Unlike rapid prototyping, the establishment of LayerWise was anything but instantaneous, although it did seem to have mimicked the layer-bylayer process of 3D-imaging. Kruth, who has been
involved in manufacturing engineering for many years, chronicles the technological developments that led to the spin-off company’s establishment, especially as they coincide with his own career. In fact, for nearly three decades, the professor needed to acquire expertise in the trifecta of technological advancements that preceded AM, and by extension, LayerWise: non-conventional machining, computer-aided design systems, and plastic injection molding.

Kruth refers to these processes as the ‘three drives’ that pushed him to look into additive manufacturing. AM, he says, is a kind of non-conventional machining because it has had to use an uncommon method, as opposed to milling, boring, grinding, and similar traditional metal-cutting processes. AM mainly uses lasers and therefore qualifies as non-conventional or non-traditional machining.

Added to the laser technology that makes AM possible is computer-aided design (CAD) on which, Kruth says, AM is predicated from the time of CAD’s development in the 1980s. ‘Before that,
you could not think of additive manufacturing,’ he says. Completing the trio of technology that shaped AM is plastic injection molding, the technology that antedated 3D’s stereolithography for the production of plastic objects. LayerWise founders Jonas Van Vaerenbergh and Peter Mercelis were both completing their doctoral thesis on Selective Laser Melting, a type of additive manufacturing that allows one to create solid objects from metal powders, when they first realized the potential industrial applications of the technology.

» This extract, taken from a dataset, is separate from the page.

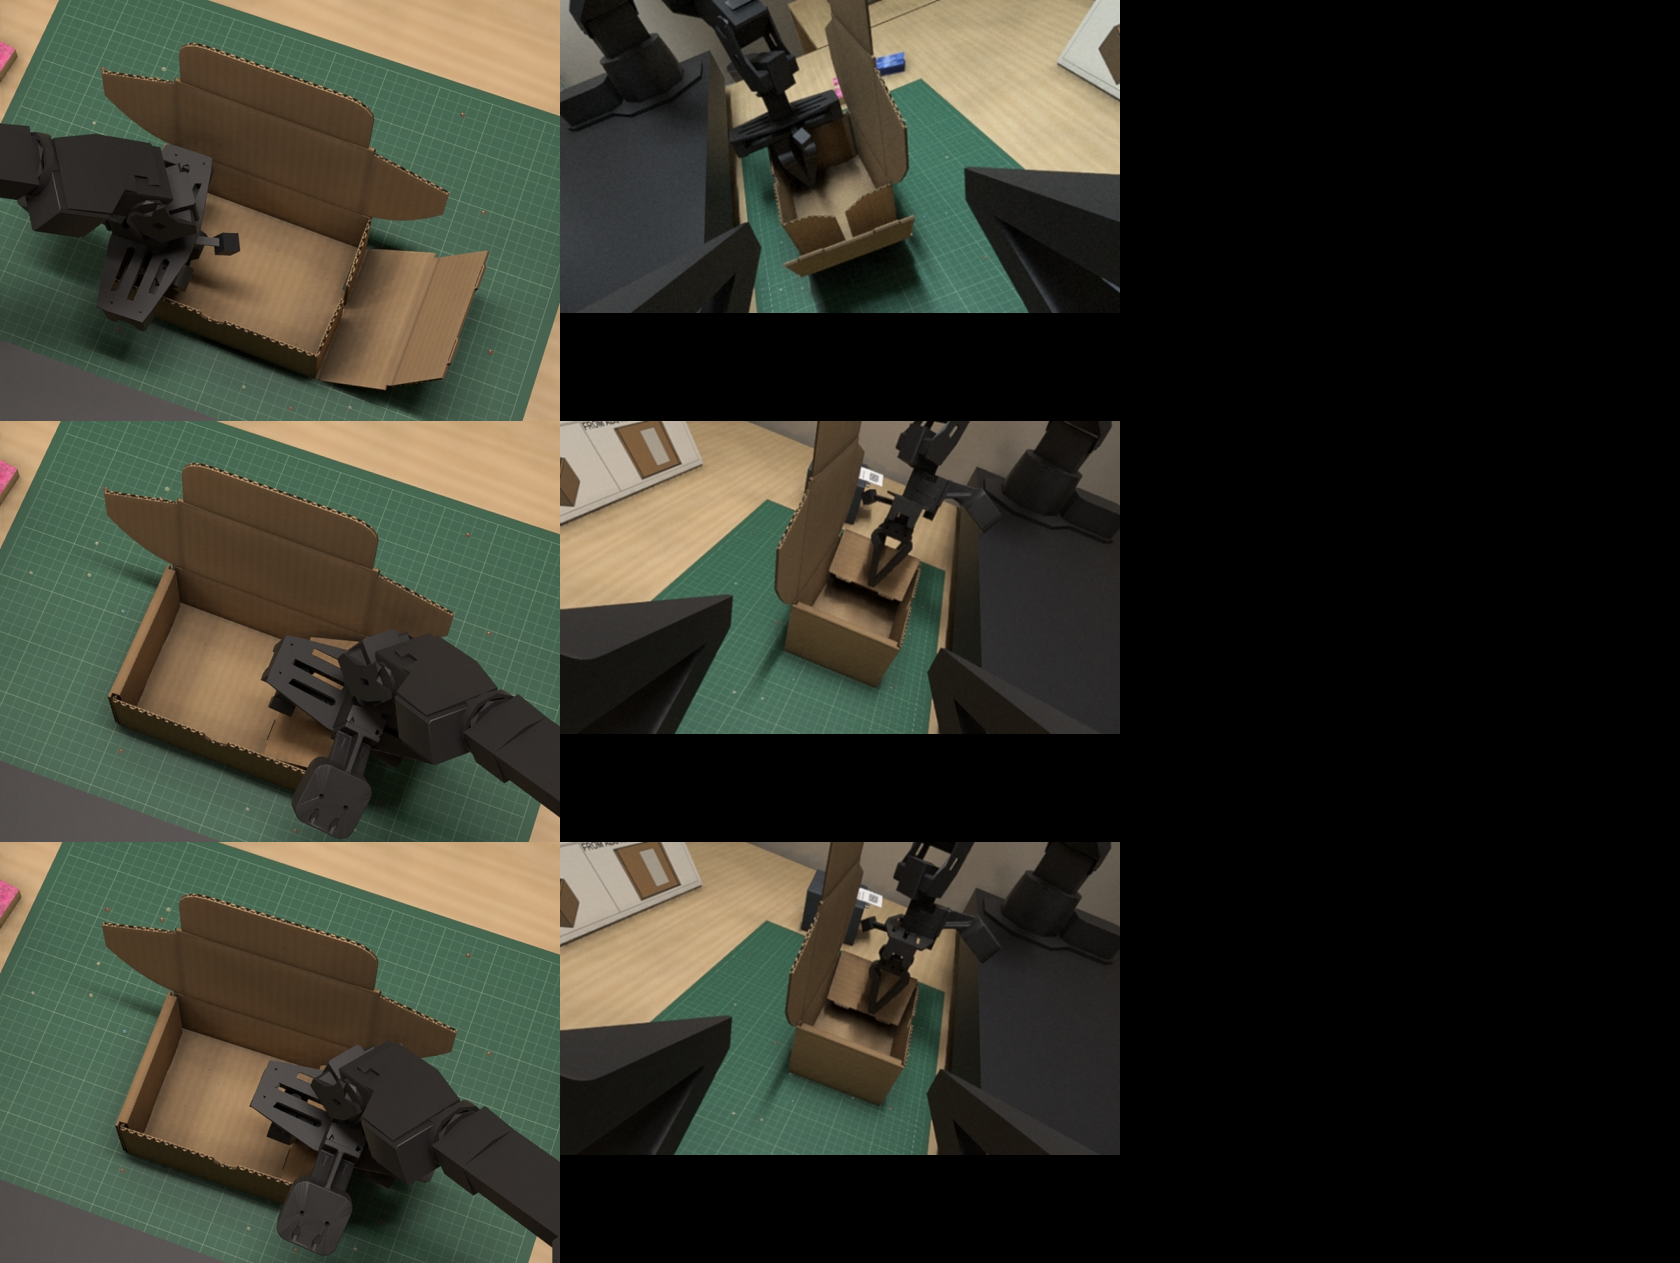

Mentored by Kruth at KU Leuven, Van Vaerenbergh and Mercelis sought and received seed funding from LRD, KU Leuven’s technology transfer office, and went on to found LayerWise in 2008.

Dr. Peter Mercelis (left) and Dr. Jonas VanVaerenbergh (right) founded LayerWise in 2008.

Van Dun describes the technology transfer of the metal AM technology from the university to a company as ‘fortunate from both sides.’ As a technology transfer office (TTO), LRD is fortunate
to be working with Kruth and his students because the professor has prior experience, having created two other university spin-off companies before LayerWise, says Van Dun. As for LayerWise, the existence of LRD since 1972 means they can tap into a solid experience in setting-up and growing high-tech companies. ‘Setting up a company is always about team work,’ Van Dun says. ‘If that is not possible, forget it.’